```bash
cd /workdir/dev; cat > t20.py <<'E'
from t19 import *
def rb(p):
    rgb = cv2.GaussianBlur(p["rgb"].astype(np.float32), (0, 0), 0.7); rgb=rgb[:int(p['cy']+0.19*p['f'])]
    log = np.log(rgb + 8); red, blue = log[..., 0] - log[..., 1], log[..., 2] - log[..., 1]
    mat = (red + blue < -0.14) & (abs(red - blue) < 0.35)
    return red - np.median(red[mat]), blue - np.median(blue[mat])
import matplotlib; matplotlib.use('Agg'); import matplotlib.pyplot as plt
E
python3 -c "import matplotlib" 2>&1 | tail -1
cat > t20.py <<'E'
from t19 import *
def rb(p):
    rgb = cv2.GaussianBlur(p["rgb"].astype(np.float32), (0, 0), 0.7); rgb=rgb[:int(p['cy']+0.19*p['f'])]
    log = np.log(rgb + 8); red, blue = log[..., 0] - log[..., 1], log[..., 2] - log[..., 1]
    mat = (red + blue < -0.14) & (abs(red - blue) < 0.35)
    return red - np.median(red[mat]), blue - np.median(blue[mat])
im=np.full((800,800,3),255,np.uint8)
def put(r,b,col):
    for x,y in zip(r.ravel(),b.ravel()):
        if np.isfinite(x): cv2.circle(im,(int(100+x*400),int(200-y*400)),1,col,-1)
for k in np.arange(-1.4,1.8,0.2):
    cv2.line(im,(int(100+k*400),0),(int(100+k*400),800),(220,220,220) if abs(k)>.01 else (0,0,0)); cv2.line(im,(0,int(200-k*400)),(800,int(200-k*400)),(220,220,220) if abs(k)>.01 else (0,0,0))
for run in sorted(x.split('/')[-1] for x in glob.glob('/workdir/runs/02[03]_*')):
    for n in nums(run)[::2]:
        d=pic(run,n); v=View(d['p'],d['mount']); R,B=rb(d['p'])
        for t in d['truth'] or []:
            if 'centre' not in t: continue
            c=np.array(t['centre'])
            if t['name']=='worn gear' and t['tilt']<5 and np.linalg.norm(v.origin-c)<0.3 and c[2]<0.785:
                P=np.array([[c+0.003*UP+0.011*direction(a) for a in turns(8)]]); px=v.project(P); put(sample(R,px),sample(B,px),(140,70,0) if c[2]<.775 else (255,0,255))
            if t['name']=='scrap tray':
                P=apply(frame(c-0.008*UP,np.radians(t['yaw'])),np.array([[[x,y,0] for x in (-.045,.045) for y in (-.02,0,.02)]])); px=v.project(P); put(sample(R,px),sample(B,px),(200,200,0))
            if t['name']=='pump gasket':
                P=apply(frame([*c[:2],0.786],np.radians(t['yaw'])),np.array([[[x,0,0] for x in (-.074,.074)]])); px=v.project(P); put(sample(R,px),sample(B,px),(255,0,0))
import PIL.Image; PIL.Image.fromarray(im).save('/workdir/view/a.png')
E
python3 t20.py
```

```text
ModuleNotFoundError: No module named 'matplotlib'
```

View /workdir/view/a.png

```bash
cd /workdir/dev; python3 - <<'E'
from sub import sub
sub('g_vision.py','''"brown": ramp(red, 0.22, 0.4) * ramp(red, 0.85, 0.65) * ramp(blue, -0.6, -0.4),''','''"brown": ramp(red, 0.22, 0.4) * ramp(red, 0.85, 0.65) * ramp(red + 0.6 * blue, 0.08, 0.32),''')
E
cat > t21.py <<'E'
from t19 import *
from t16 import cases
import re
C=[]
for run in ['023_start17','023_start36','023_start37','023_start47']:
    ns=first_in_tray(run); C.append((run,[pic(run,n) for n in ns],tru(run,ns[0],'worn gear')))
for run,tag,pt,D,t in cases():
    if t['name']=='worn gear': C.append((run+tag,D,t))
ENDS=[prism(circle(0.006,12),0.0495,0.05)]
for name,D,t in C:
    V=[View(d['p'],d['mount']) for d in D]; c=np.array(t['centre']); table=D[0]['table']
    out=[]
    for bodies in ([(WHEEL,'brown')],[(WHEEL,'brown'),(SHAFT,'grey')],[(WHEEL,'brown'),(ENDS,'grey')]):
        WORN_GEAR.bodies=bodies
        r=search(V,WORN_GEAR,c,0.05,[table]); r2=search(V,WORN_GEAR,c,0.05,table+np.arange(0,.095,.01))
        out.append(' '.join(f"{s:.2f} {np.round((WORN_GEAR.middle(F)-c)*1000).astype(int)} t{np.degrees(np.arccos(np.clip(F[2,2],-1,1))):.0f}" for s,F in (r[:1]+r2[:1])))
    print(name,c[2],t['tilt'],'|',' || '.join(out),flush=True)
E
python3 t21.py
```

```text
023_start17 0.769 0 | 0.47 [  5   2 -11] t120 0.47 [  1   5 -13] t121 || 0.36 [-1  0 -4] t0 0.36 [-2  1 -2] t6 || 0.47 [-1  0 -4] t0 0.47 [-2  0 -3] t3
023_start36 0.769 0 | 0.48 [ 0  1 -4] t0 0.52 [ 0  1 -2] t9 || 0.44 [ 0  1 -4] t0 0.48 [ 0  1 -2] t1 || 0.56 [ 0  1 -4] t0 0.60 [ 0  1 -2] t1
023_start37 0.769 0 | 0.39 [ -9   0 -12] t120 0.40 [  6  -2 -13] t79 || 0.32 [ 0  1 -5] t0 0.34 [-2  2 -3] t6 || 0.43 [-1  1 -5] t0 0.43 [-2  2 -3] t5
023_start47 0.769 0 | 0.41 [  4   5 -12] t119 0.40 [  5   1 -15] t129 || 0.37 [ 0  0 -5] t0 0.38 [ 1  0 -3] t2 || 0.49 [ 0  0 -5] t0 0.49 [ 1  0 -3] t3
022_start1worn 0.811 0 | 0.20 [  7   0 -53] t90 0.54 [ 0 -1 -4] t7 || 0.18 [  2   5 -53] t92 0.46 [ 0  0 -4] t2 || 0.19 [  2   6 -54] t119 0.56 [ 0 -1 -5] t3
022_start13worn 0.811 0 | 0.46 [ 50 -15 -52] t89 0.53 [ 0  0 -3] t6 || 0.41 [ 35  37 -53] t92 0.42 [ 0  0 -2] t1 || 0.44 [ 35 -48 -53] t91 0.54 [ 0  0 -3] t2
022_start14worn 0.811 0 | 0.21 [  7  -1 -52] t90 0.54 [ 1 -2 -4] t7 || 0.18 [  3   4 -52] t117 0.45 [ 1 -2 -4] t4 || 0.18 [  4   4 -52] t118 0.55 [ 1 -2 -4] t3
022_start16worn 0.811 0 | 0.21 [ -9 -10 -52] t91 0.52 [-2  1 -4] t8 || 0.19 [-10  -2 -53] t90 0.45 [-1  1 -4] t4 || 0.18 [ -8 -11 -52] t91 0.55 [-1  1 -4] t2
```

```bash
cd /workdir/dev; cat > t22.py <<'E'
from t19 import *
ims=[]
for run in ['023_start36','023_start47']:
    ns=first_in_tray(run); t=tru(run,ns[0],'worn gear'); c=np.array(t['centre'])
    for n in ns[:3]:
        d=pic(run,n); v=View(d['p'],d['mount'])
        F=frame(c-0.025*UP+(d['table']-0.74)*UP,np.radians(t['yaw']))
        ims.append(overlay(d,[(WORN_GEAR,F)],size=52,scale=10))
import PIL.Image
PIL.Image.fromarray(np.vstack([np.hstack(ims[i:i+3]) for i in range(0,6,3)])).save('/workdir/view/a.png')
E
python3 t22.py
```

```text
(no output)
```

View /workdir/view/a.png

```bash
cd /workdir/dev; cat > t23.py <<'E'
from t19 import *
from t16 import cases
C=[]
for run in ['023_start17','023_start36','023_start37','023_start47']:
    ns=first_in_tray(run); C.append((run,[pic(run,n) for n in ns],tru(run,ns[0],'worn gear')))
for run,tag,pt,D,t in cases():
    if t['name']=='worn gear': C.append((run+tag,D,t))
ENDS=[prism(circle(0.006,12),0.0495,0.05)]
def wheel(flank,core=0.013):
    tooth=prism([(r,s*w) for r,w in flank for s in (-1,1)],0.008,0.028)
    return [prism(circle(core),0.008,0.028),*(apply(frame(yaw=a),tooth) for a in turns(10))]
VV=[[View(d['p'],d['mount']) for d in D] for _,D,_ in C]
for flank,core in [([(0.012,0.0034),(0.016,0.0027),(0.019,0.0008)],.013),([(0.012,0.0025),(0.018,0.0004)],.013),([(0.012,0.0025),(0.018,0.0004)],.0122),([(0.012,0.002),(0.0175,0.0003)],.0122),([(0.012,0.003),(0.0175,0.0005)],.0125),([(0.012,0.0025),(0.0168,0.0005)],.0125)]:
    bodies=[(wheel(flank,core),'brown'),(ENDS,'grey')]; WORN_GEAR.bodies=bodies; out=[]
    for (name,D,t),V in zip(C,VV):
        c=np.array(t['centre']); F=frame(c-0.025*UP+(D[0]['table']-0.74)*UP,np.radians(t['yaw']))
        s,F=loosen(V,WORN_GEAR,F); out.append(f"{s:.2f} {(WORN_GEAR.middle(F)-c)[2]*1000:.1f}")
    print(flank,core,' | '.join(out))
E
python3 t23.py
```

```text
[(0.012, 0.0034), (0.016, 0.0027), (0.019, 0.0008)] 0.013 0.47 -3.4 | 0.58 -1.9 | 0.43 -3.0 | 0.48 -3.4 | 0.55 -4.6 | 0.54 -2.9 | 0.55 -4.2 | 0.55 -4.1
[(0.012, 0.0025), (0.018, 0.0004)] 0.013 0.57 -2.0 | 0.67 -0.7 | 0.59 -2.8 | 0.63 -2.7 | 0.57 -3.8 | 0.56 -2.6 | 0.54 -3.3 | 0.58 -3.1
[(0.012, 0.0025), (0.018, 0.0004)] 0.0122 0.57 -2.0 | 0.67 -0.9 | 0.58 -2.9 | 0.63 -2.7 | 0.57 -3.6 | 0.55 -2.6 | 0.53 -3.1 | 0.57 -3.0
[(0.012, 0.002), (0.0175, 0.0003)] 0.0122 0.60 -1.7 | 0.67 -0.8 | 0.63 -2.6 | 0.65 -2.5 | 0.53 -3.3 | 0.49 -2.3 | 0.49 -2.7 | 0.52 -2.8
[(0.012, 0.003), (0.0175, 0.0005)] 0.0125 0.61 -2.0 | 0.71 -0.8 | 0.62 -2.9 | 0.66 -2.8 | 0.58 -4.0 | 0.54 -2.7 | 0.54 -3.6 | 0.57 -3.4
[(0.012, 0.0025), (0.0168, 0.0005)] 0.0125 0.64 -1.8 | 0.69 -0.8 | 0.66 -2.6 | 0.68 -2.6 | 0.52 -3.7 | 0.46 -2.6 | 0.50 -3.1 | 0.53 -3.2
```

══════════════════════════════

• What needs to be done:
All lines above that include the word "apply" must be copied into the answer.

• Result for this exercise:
                P=apply(frame(c-0.008*UP,np.radians(t['yaw'])),np.array([[[x,y,0] for x in (-.045,.045) for y in (-.02,0,.02)]])); px=v.project(P); put(sample(R,px),sample(B,px),(200,200,0))
                P=apply(frame([*c[:2],0.786],np.radians(t['yaw'])),np.array([[[x,0,0] for x in (-.074,.074)]])); px=v.project(P); put(sample(R,px),sample(B,px),(255,0,0))
    return [prism(circle(core),0.008,0.028),*(apply(frame(yaw=a),tooth) for a in turns(10))]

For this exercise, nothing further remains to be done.